Think Emptiness is form and the chariot is Empty.
https://www.thoughtco.com/the-heart-sutra-450023
The point is that everything we experience arises and ceases in dependence on transient conditions, so attaching, clinging and grasping are bound to cause suffering. It's not so much a philosophical statement as something to be observed in your own experience.
...As the ol' Buddhist funeral ( for the self) goes...
"Transient alas; are all component things
Subject are they to birth and then decay
Having gained birth; to death the life flux swings
Bliss truley dawns when unrest dies away!"
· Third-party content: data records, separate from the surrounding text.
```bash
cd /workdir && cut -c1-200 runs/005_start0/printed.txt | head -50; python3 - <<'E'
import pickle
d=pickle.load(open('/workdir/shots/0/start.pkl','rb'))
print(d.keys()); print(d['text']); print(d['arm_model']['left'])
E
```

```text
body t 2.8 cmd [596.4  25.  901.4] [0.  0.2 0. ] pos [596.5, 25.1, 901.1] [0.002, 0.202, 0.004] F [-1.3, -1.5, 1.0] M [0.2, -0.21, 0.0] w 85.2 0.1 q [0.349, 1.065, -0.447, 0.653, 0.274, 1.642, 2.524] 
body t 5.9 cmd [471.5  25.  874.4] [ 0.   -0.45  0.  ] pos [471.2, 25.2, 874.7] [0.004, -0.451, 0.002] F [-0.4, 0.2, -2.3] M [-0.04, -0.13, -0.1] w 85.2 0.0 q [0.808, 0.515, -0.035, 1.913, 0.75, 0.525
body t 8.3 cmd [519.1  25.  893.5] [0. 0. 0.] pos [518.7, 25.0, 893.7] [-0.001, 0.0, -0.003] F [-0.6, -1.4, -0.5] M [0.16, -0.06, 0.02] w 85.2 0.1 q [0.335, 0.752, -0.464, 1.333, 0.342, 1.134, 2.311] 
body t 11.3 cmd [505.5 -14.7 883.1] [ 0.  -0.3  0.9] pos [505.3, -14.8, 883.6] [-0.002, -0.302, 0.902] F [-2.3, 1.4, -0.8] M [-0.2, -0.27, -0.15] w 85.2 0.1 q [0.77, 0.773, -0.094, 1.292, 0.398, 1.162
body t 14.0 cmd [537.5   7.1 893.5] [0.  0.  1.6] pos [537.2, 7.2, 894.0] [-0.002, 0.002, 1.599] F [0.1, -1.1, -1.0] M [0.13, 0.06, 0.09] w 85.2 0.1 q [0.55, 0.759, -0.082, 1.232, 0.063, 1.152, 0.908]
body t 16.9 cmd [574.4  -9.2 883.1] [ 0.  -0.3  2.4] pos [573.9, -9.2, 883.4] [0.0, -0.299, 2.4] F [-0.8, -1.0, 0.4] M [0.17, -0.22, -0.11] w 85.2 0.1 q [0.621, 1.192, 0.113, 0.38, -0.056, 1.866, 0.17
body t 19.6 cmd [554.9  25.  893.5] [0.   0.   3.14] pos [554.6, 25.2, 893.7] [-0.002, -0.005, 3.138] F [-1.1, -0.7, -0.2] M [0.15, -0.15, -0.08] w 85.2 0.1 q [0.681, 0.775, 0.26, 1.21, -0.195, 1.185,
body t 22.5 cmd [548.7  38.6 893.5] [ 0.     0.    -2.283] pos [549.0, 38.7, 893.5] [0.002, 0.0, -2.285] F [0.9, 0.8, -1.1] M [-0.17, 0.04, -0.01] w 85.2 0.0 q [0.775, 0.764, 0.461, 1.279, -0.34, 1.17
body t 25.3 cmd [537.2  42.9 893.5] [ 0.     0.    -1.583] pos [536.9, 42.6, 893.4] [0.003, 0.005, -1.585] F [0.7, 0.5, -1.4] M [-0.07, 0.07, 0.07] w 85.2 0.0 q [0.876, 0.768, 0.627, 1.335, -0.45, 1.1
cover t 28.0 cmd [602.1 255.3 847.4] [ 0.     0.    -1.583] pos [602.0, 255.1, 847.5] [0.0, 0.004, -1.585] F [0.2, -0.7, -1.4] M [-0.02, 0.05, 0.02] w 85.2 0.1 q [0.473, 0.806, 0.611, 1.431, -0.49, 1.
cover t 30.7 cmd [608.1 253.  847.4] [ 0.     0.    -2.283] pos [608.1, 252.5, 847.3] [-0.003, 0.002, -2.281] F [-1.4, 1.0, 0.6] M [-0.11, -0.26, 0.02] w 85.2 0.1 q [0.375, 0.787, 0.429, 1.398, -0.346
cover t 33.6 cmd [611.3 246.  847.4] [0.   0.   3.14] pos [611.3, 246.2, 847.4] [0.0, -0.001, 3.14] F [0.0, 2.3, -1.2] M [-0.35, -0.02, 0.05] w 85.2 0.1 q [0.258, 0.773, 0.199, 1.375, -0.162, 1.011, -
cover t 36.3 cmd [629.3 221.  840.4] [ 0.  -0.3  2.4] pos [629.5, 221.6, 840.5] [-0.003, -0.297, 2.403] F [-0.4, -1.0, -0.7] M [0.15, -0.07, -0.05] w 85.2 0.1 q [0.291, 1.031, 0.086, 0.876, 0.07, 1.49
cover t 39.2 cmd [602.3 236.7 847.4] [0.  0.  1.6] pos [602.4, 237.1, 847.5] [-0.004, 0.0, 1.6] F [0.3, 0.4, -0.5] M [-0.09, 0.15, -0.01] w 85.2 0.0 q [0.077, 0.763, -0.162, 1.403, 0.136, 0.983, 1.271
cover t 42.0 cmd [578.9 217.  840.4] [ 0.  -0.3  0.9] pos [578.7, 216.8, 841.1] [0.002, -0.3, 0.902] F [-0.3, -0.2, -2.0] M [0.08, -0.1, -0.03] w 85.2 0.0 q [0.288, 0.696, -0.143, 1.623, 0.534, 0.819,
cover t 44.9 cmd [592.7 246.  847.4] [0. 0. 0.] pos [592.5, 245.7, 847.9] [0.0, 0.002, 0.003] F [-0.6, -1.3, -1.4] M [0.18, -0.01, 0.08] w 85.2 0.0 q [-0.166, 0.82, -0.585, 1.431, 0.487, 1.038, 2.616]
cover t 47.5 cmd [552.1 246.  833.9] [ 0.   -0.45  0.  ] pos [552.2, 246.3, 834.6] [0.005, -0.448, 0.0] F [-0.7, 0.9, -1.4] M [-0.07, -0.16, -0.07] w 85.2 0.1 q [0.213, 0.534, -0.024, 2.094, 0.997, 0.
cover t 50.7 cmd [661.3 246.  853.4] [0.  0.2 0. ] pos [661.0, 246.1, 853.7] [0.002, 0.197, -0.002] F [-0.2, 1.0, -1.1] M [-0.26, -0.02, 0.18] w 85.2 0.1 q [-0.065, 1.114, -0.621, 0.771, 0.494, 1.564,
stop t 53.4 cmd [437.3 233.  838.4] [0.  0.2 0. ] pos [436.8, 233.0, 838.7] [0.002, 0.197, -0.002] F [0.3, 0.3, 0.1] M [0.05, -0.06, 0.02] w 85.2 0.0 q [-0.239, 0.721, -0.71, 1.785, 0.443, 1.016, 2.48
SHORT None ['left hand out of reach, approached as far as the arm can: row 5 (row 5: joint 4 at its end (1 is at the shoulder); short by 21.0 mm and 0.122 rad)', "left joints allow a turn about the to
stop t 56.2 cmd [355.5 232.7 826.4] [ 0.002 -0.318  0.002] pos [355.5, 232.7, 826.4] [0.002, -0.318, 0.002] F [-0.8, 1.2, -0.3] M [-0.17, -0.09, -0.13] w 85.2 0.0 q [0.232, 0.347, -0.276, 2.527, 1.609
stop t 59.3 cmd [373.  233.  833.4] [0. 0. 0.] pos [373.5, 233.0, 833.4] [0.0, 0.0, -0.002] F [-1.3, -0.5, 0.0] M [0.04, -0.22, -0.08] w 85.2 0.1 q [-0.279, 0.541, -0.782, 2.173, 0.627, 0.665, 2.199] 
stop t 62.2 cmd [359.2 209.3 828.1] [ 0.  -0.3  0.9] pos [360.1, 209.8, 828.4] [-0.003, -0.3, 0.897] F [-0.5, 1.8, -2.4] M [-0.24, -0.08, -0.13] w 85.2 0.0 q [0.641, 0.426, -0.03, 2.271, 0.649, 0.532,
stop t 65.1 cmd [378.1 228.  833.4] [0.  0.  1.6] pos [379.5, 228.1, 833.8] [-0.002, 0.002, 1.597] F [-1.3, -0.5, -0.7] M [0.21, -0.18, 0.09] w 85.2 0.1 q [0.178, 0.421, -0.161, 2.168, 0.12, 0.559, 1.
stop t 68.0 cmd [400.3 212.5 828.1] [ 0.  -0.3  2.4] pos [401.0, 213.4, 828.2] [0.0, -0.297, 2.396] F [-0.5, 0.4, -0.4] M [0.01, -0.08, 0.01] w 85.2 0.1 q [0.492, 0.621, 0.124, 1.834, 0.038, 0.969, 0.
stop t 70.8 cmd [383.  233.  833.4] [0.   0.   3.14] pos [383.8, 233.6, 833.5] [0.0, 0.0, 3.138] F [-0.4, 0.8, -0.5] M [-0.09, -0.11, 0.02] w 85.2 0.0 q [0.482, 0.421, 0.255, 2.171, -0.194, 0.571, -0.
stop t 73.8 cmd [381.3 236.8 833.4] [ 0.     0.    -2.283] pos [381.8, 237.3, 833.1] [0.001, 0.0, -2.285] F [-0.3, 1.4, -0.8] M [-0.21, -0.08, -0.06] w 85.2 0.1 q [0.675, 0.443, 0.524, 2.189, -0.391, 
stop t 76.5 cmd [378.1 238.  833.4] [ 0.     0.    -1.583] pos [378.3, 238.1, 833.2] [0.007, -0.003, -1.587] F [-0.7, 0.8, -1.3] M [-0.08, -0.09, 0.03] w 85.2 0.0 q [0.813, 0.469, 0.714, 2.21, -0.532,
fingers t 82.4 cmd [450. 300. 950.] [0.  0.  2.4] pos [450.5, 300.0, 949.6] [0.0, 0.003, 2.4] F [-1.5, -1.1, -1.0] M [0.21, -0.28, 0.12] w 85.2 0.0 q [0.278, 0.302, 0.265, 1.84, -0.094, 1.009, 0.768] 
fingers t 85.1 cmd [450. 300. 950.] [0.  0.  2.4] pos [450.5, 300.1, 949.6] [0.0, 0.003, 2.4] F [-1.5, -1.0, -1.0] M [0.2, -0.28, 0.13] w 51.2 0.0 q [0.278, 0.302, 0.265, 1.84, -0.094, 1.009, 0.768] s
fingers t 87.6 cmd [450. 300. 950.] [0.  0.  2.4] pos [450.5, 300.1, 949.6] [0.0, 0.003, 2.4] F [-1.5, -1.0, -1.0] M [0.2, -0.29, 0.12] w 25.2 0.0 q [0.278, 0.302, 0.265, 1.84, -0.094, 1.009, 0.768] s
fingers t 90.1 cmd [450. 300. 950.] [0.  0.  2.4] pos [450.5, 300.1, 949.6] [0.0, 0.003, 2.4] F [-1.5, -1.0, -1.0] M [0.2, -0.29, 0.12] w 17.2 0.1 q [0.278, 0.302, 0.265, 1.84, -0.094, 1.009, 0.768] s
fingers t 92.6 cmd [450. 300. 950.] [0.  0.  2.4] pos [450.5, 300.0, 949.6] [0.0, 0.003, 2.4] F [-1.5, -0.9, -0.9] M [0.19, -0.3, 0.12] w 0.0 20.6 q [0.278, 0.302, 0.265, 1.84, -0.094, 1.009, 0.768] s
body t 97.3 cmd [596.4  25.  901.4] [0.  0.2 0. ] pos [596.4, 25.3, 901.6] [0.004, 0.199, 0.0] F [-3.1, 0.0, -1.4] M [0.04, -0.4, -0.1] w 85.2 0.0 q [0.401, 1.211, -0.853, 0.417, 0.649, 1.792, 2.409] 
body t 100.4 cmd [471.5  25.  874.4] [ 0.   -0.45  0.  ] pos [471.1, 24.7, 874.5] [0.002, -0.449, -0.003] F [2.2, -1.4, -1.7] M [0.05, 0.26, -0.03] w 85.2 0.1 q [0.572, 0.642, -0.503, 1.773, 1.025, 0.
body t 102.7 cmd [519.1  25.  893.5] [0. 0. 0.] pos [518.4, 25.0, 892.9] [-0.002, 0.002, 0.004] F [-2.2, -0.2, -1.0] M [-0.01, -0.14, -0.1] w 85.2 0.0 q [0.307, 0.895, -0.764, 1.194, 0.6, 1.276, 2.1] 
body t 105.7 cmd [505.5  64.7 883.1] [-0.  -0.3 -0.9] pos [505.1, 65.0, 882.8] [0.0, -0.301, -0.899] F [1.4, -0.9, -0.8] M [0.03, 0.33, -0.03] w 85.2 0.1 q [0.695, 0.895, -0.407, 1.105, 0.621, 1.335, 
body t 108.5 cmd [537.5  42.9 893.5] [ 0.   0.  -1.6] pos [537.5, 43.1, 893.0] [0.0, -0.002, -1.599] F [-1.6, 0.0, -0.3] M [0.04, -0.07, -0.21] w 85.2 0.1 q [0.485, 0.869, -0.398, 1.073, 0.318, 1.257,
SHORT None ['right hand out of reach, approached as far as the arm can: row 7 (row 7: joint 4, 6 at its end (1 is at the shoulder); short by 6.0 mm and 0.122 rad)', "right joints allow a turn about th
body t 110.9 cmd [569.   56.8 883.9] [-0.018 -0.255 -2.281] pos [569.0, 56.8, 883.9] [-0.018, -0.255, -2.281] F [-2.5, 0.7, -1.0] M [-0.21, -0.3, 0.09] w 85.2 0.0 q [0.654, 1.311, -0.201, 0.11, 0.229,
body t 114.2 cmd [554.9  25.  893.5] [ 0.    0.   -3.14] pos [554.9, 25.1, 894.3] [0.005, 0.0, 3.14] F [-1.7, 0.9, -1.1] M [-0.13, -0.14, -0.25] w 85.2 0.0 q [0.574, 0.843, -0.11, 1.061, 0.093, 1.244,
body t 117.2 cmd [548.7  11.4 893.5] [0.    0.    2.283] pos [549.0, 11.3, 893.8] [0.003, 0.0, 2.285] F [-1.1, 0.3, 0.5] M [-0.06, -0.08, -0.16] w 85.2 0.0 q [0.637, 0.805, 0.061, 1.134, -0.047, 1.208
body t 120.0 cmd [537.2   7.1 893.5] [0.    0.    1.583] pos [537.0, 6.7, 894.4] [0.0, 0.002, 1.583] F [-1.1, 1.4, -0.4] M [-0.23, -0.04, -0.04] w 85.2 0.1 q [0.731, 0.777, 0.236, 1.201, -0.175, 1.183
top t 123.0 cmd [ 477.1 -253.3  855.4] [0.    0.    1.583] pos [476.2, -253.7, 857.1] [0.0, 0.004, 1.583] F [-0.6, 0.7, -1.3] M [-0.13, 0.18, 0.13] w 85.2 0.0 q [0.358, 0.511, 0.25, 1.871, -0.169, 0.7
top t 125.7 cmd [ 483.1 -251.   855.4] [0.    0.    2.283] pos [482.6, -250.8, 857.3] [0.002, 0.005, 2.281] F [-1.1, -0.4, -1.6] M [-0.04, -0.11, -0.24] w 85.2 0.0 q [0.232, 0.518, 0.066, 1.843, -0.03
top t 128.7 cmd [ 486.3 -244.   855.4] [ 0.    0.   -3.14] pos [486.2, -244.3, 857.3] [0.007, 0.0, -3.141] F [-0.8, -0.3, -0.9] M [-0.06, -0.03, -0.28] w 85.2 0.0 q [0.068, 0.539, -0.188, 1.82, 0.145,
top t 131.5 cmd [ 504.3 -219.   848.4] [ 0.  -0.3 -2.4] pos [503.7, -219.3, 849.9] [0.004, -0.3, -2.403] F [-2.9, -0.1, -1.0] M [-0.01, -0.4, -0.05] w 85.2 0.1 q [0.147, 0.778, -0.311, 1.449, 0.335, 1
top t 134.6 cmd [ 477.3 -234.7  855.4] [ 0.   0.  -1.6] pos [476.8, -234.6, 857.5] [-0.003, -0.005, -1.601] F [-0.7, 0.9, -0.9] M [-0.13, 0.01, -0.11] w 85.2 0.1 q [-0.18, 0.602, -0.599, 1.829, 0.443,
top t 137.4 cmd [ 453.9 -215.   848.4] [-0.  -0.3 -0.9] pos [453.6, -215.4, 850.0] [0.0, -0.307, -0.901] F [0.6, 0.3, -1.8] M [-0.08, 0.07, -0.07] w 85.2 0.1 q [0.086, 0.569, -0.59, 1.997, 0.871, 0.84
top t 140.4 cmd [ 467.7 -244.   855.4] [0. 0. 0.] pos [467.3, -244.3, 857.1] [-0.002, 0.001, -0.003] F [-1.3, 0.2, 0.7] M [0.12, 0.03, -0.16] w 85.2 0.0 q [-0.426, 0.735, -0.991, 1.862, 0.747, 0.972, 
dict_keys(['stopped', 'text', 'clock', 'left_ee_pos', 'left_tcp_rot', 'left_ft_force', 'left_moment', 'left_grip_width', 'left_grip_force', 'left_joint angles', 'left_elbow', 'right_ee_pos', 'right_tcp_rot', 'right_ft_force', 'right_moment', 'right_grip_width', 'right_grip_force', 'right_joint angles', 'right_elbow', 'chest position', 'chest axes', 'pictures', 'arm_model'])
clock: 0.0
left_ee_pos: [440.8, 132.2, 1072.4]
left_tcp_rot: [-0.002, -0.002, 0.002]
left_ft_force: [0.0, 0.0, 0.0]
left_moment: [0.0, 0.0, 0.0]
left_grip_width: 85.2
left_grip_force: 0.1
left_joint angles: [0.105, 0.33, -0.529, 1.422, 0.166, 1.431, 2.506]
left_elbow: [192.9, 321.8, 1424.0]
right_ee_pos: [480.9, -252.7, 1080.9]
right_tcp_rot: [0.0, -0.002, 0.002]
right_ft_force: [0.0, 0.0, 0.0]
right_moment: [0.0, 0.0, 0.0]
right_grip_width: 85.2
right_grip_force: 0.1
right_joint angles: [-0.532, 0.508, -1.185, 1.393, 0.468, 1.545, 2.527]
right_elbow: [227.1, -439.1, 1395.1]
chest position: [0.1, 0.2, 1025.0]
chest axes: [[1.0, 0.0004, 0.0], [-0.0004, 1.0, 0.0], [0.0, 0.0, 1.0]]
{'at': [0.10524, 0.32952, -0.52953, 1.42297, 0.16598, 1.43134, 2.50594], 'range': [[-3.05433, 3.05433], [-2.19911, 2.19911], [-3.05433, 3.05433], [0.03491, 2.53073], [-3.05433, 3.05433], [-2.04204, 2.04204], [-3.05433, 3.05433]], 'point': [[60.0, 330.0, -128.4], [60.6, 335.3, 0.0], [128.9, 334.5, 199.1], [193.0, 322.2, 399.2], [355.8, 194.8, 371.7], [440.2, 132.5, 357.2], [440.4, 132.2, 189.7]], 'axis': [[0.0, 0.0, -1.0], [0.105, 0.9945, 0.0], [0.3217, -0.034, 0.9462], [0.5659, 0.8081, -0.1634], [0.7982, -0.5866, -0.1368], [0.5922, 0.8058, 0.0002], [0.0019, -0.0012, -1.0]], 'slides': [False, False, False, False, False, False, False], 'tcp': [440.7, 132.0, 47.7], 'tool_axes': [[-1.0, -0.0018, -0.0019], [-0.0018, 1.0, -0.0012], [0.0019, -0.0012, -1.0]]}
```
I listened to an interesting Podcast this week, Secular Buddhism with Noah Rasheta. It talked about the illusion of self and used an example of a car. Which part of it is a car? If you take away the wheels it the seats or the engine is it still a car? None of those individual parts on its own is a car and the car is still a car without them. It's the collective that is a car, and so it is with the self.
If you take away your arms and legs it's still you. So what is the self? Is it your brain? Then what part, if you wake up tomorrow without your memories are you still you? If you get a disease that affects your brains function are you still you? Of course you are.
It was a very interesting discussion and went into much more detail, more than I am able to express or even remember all of it. Well worth a listen and I need to listen again and reflect on it.
hmm...the illusion of self.it's a nice raft to juggle the dynamics of life.knowing it's function helps us go with dharma.that other shore is perhawe foget self and be.
I agree with inter-being. To me what is empty is the idea of a chariot that we place on that collection of parts. I imagine it like a floating image, a cartoon bubble, above the object. That image is the thing that is empty, all there is is the collection but our minds label it and impart the collection with a solidness that the floating mental image doesn't have.
...and there are collections all the way down.
Yes person, I agree, there are collections all the way down. But take away an essential part and it won't function like an chariot anymore, its only part of an chariot. So the idea of the thing has a form of completeness or wholeness, it may not be solid but it has a kind of reality. Although of course it is a construct of the mind and has no independent existence.
The problem arises when the wheels fall off your favourite chariot.
I really don't think this is a philosophical question, it is more about noticing, aka being mindful.